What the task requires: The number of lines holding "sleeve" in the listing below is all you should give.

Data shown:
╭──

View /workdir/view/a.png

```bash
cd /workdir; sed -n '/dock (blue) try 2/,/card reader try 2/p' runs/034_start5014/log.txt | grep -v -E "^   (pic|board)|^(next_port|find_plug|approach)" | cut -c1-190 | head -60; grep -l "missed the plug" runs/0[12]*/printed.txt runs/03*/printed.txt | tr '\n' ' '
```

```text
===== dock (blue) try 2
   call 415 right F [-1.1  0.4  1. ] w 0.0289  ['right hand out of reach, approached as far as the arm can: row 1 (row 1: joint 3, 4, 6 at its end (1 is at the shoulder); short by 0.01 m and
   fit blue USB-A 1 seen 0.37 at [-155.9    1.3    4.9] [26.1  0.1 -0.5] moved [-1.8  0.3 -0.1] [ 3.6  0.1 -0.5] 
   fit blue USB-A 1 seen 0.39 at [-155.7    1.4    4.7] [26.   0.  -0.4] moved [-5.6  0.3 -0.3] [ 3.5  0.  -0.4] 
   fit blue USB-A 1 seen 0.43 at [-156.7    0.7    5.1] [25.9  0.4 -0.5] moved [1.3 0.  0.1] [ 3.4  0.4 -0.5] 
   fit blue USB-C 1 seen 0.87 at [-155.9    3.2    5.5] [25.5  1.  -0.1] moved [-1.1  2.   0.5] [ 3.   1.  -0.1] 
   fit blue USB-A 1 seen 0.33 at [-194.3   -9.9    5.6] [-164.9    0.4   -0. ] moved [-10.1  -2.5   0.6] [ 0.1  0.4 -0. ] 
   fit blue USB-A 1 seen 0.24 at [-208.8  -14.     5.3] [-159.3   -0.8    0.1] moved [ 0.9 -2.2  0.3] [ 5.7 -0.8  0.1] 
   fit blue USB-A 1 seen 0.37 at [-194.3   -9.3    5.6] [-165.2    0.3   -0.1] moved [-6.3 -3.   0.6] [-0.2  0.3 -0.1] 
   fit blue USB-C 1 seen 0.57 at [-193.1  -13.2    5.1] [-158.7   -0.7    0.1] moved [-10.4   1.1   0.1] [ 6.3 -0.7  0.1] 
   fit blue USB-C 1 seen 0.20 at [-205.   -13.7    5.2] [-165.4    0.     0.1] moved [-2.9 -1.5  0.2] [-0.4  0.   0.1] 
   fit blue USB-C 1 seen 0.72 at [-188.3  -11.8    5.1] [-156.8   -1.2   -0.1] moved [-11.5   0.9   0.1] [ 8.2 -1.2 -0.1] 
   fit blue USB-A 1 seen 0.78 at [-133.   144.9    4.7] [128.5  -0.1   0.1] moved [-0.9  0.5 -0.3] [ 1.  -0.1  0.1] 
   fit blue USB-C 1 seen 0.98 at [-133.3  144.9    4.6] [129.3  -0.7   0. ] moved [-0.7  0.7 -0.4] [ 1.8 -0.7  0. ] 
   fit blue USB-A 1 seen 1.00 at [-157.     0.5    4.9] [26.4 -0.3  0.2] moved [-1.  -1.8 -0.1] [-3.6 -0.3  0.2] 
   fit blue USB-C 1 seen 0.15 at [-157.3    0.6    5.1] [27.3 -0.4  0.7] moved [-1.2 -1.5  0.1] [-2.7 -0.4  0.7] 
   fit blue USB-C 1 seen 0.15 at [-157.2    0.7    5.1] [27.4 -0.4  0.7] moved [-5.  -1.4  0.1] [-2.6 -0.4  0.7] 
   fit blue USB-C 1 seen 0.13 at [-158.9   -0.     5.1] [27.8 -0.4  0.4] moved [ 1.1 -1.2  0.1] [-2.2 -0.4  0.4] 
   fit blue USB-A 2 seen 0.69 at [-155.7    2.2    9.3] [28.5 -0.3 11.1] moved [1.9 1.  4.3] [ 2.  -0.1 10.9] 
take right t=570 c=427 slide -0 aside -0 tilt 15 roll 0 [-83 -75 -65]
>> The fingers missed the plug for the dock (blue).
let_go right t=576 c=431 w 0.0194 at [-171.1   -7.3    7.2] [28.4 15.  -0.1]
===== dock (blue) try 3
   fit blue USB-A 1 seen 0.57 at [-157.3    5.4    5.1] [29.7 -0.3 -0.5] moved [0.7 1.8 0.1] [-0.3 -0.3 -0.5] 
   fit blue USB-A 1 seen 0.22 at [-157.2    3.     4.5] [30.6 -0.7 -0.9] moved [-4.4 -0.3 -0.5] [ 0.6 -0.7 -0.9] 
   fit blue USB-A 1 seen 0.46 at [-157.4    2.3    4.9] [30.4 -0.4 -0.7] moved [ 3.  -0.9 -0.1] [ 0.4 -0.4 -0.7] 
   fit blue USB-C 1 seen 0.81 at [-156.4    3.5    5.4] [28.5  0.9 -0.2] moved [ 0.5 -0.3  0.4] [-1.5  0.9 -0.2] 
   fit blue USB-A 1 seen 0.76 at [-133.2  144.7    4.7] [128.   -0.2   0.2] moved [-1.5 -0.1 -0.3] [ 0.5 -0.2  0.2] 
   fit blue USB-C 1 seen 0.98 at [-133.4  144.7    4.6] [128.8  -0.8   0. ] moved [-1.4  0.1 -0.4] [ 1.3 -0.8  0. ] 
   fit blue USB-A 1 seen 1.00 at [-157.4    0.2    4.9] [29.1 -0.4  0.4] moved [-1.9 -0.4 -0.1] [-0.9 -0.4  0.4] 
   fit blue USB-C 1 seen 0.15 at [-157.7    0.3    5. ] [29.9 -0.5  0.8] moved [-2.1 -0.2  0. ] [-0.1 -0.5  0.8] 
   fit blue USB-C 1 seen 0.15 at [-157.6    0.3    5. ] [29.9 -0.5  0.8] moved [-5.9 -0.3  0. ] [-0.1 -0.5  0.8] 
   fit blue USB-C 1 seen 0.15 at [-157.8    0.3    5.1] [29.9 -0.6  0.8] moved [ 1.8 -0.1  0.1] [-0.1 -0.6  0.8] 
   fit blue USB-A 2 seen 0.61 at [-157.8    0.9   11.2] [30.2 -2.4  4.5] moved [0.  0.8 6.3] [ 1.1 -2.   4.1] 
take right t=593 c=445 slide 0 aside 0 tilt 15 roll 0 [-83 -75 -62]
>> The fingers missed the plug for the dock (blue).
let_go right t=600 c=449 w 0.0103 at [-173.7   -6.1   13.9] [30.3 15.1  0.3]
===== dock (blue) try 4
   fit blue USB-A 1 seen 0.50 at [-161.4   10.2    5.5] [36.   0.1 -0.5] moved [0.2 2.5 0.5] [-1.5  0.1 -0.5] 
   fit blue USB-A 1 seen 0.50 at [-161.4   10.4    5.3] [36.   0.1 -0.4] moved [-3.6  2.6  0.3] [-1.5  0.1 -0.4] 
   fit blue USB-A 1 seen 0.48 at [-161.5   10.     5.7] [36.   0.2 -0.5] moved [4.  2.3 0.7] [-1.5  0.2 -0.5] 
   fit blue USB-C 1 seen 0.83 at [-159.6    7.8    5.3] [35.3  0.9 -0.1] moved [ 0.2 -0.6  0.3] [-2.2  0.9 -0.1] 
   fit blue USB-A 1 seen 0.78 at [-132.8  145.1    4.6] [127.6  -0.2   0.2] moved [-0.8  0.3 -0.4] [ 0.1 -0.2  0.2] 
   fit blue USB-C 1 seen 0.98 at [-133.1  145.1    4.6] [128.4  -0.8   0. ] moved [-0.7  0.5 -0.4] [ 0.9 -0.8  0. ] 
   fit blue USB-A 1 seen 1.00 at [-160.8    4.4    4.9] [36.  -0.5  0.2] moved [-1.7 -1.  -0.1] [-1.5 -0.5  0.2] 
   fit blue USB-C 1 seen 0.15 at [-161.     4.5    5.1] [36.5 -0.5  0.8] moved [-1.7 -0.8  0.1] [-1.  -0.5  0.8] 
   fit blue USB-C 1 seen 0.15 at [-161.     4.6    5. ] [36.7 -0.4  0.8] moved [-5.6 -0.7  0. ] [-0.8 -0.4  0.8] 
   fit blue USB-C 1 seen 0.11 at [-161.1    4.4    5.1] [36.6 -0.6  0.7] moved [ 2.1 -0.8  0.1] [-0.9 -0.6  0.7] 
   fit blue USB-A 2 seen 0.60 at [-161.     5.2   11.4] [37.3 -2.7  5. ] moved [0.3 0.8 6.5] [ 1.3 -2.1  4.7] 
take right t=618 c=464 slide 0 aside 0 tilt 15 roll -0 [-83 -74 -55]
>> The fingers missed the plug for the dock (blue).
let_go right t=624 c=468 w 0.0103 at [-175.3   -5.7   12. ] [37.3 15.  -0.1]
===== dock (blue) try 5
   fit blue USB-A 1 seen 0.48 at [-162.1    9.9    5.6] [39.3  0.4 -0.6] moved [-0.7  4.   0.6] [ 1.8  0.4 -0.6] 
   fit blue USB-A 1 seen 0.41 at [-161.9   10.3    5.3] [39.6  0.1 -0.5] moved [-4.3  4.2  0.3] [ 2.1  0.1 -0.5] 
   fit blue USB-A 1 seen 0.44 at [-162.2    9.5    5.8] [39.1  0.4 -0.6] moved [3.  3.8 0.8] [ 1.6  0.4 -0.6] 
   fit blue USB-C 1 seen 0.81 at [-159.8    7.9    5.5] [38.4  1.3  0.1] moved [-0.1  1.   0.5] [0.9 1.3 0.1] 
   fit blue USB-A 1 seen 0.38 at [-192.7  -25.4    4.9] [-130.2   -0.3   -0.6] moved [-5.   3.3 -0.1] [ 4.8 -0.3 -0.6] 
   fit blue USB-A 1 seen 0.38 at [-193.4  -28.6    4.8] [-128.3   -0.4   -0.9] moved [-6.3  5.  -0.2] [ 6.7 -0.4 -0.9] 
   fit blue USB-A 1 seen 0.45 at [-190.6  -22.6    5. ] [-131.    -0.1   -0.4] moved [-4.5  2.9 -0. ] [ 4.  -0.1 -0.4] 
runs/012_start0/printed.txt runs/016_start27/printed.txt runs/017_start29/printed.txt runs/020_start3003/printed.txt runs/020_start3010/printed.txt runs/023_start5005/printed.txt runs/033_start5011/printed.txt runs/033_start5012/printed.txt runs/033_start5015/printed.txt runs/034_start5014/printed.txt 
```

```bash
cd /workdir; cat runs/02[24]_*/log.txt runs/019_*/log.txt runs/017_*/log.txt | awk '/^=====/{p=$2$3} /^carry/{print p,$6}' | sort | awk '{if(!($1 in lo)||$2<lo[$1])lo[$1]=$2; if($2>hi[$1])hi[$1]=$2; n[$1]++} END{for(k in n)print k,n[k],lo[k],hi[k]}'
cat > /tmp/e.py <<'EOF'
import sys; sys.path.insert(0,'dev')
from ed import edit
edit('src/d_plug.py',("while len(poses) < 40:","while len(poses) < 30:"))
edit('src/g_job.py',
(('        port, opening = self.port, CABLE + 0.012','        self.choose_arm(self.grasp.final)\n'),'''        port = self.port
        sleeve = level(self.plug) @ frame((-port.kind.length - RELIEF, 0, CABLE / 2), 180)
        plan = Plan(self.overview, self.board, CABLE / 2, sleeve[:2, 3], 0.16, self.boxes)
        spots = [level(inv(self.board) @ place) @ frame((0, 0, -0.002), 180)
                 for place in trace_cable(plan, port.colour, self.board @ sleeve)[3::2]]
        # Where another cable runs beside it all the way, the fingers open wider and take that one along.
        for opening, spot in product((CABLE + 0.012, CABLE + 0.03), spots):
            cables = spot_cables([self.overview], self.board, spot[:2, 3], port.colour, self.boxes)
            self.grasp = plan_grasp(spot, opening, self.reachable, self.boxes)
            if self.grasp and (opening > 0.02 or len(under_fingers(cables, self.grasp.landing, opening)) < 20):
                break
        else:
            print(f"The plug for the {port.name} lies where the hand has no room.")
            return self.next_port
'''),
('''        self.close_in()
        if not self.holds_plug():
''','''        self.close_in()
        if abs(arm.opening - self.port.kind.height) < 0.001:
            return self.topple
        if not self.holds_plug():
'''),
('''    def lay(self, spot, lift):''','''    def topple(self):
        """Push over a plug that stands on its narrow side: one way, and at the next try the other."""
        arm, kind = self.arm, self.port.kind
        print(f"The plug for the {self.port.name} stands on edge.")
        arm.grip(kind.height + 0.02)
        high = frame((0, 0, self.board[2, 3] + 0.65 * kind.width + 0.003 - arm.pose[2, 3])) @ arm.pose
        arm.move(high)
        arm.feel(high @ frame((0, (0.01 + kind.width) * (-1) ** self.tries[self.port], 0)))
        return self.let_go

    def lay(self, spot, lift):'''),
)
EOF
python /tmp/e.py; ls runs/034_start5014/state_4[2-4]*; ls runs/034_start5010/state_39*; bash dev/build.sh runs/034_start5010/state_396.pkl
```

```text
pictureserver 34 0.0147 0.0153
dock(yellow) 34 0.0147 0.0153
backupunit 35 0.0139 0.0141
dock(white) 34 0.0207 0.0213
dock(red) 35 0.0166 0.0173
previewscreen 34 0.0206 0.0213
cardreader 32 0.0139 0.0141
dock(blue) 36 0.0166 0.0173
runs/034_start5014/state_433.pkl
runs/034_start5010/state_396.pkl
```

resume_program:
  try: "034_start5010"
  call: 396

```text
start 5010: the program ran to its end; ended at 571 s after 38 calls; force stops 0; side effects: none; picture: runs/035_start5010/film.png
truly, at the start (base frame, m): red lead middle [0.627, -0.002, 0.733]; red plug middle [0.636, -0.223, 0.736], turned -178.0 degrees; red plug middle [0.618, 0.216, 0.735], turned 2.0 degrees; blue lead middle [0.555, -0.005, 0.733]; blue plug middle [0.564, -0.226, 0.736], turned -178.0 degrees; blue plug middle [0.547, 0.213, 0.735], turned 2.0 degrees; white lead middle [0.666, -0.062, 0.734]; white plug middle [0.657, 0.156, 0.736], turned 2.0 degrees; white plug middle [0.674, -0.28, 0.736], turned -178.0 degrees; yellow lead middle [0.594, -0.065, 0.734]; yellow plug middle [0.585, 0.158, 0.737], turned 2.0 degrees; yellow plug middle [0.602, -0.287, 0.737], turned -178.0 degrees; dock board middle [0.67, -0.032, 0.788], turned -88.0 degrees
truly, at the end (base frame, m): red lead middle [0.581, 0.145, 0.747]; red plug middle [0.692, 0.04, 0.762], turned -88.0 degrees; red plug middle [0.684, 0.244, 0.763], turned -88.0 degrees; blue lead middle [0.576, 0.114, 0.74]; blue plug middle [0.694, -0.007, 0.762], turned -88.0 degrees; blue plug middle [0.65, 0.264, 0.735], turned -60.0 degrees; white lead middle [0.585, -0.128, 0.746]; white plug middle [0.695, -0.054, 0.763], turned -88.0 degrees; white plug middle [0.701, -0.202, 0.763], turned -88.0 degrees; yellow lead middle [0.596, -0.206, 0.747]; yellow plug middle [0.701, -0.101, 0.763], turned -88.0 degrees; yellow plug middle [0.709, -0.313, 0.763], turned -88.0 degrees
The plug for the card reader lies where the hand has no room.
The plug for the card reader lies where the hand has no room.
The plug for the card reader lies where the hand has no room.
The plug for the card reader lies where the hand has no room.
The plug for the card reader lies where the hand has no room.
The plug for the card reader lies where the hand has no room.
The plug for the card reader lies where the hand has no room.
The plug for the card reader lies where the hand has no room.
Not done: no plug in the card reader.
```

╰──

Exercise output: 3